Wie kann man einem Trauernden helfen?
Trauernde leben in einem Ausnahmezustand und leiden körperlich und seelisch. Mal gibt es Zeiten wo sie lachen können und dann tun sich wieder Abgründe auf, wo der Schmerz nicht enden will. Sie sind nicht in der Lage um Hilfe zu bitten weil sie in ihrer Situation bildlich gesprochen „sprachlos“ sind. Selbsthilfegruppen, das Zuhören und einfach da sein, können dem Trauernden helfen.

Bücher-Tipps:
Verena Kast: Trauern – Phasen und Chancen des psychischen Prozesses (Zürich 1982). Fast schon ein Klassiker für Menschen, die jemand Nahestehenden verloren haben. Zeigt für jeden verständliche psychologische Hintergründe: Trauern ist ein lebendiger Prozess mit vielen wechselnden Gefühlen.
George A. Bonanno: Die andere Seite der Trauer. Verlustschmerz und Trauma aus eigener Kraft überwinden (Bielefeld 2012). Ein aktuelles Buch des renommierten Traumaforschers. Interessante Darstellung, wie und warum Menschen Krisen überwinden.

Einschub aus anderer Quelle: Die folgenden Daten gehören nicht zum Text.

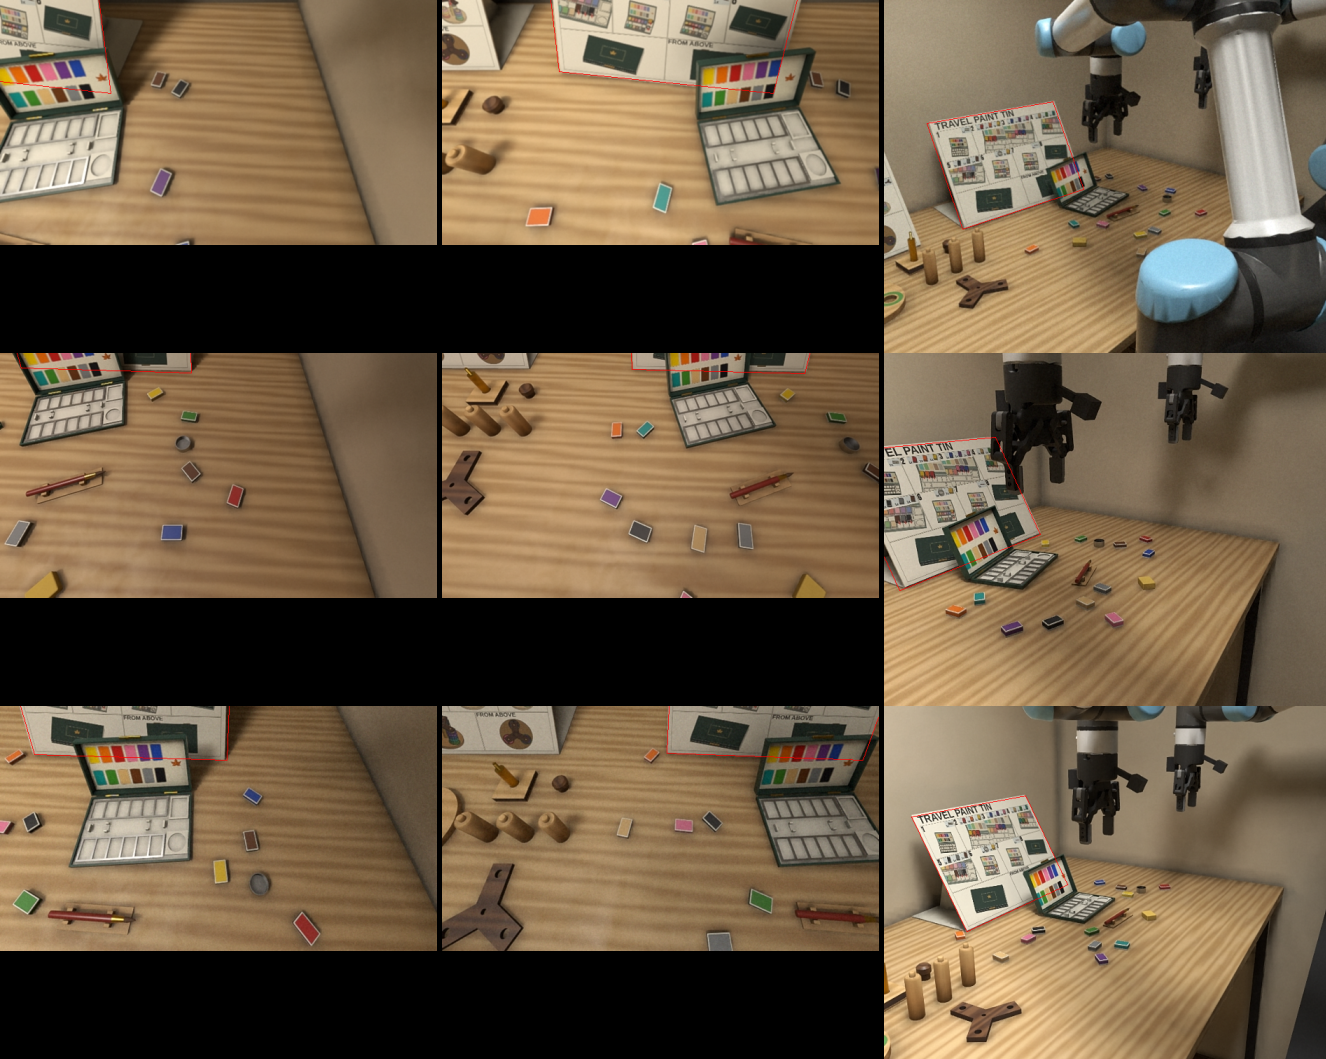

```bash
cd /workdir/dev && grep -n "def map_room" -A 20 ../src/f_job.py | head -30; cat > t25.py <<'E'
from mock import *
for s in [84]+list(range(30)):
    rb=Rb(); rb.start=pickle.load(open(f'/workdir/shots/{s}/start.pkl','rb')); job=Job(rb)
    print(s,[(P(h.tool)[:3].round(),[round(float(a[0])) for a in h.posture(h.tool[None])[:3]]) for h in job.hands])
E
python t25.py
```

Beatrice von Weizsäcker: Ist da jemand? Gott und meine Zweifel (München 2012). Als ihr Bruder an Krebs stirbt, zweifelt Beatrice von Weizsäcker an Gott. Ein sehr persönliches Buch über das Leben vor und nach dem Tod eines Angehörigen.
Reiner Sörries: Herzliches Beileid. Eine Kulturgeschichte der Trauer (Darmstadt 2012). Die zentrale These: Trauer ist kulturell determiniert. Ein interessantes Buch über die heutige kommerzialisierte Gesellschaft.